Agatha Gothe-Snape 2017
oil on linen
140.5 x 125 x 5 cm
Purchased 2017

Mitch Cairns’ Agatha Gothe-Snape adopts a series of motifs drawn from art history to suggest the artist’s relationship to the sitter, his partner of eleven years. The most apparent reference is to Henri Matisse’s portrait of his wife, La Raie Verte 1905, in which a band of green paint divides the nose. In Cairns’ reworking, this gesture becomes a ready-made sign for the marital: the same green stripe runs down Gothe-Snape’s nose, creating a compositional line with the engagement ring hanging from her necklace below. The influence of Matisse is evident also in the juxtaposition of interior and exterior scenery, use of prismatic colours, elevation of the decorative, and the collage-like quality of outlines. These latter qualities lend the painting its flatness and discrete push and pull – qualities revered in mid-century modernism.

The idea of ‘push and pull’ – how colours advance and recede – is literalised in Cairns’ portrait through his depiction of Gothe-Snape’s body, which seems to move forward, backward and to the sides simultaneously. The sitter’s pose and the setting also call to mind Eugène Delacroix’s Women of Algiers in Their Apartment 1834 and 1849. As in Delacroix’s paintings, Gothe-Snape is seated on a rug in a lavish interior, her gaze an ambiguous mixture of invitation and resistance. Today, Delacroix’s paintings are considered examples of nineteenth-century Orientalism, a European fantasy that represents the Middle East in a stereotyped manner. Cairns appears to make a connection here between Delacroix’s Orientalism and common perceptions of the ‘artist bohemian’, both of which exploit sensual, exotic and colourful tropes.

Édouard Vuillard’s Outspoken Dinner Party (After the Meal) c. 1891 may be another point of reference. Here, Vuillard painted his sister Marie, a withdrawn and awkward woman. Animated by drink, food and the conviviality of artists, Marie is seen emerging from her shell, suddenly social and gregarious in deportment. Cairns appears to evoke Marie’s posture in his arrangement of Gothe-Snape upper body: contorted and languid, flirtatious and analytical, her head rests in her hand at an exaggerated angle, ready to playfully interrogate any interlocutor. The contradictions inherent in the pose and the gaze tally with Cairns’ description of Gothe-Snape as ‘both an active subject and a recalcitrant muse, embracing and resisting simultaneously any idea of what it is to be fixed.’[1]
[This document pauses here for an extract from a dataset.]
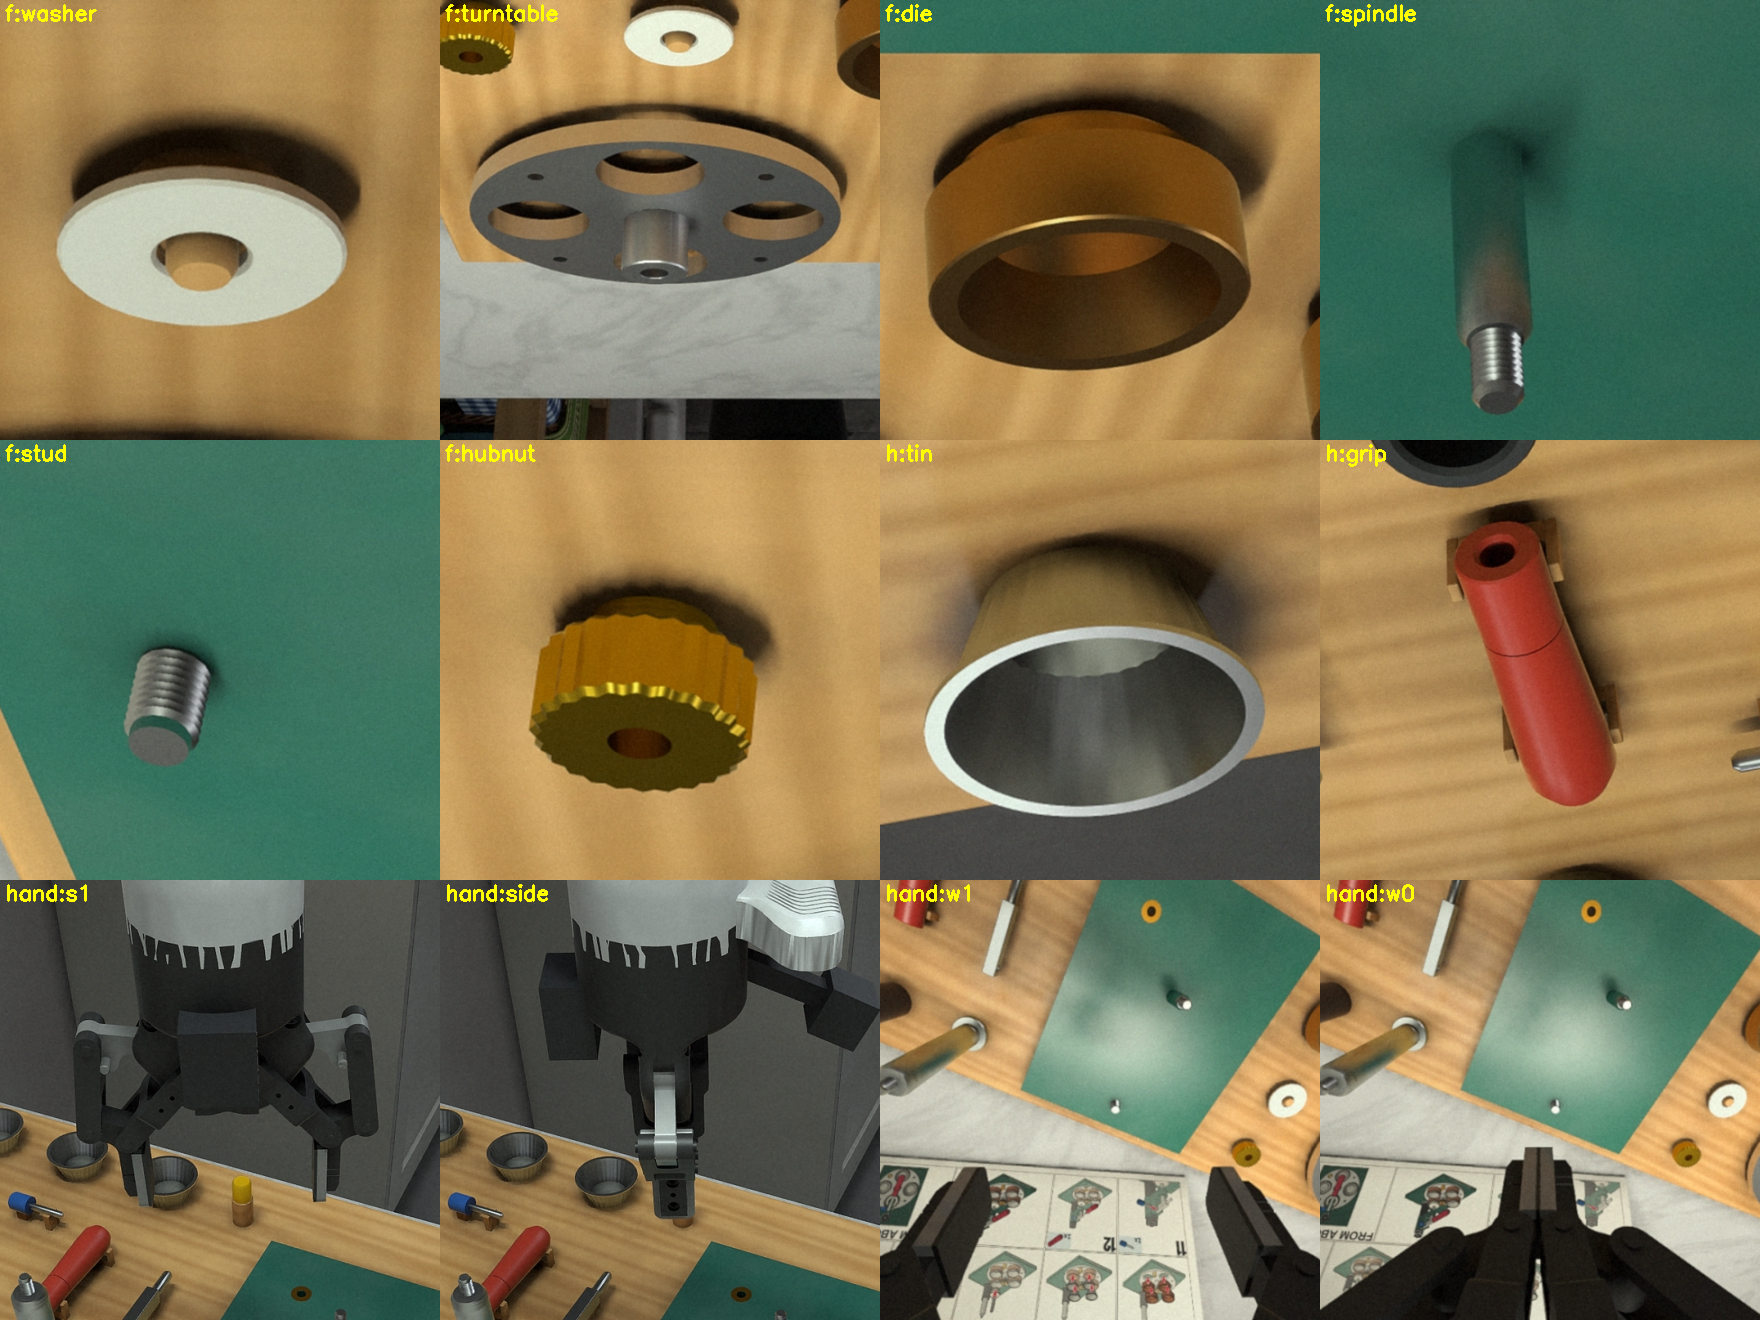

A popular misconception, inherited from romanticism, is that a portrait tells us something truthful about the sitter, something essential about their character or the state of their inner life. Cairns avoids this cliché by keeping the portrait focused on the mechanics of painting. As such, the viewer gleans little of Gothe-Snape’s inner life and instead encounters her as part of a broader play of surfaces, shapes and colours. Where aspects of Cairns’ and Gothe-Snape’s relationship do emerge, they do so discretely, mediated by the language that they share as artists, namely, the codes and orders of art and its histories. Like all portraits, Agatha-Gothe Snape tells us more about the painter than the subject. It shows us that Cairns is a painter critically invested in the formal language and traditions of his medium.

Shane Haseman is a lecturer in the Department of Art History and Theory at the National Art School, Sydney.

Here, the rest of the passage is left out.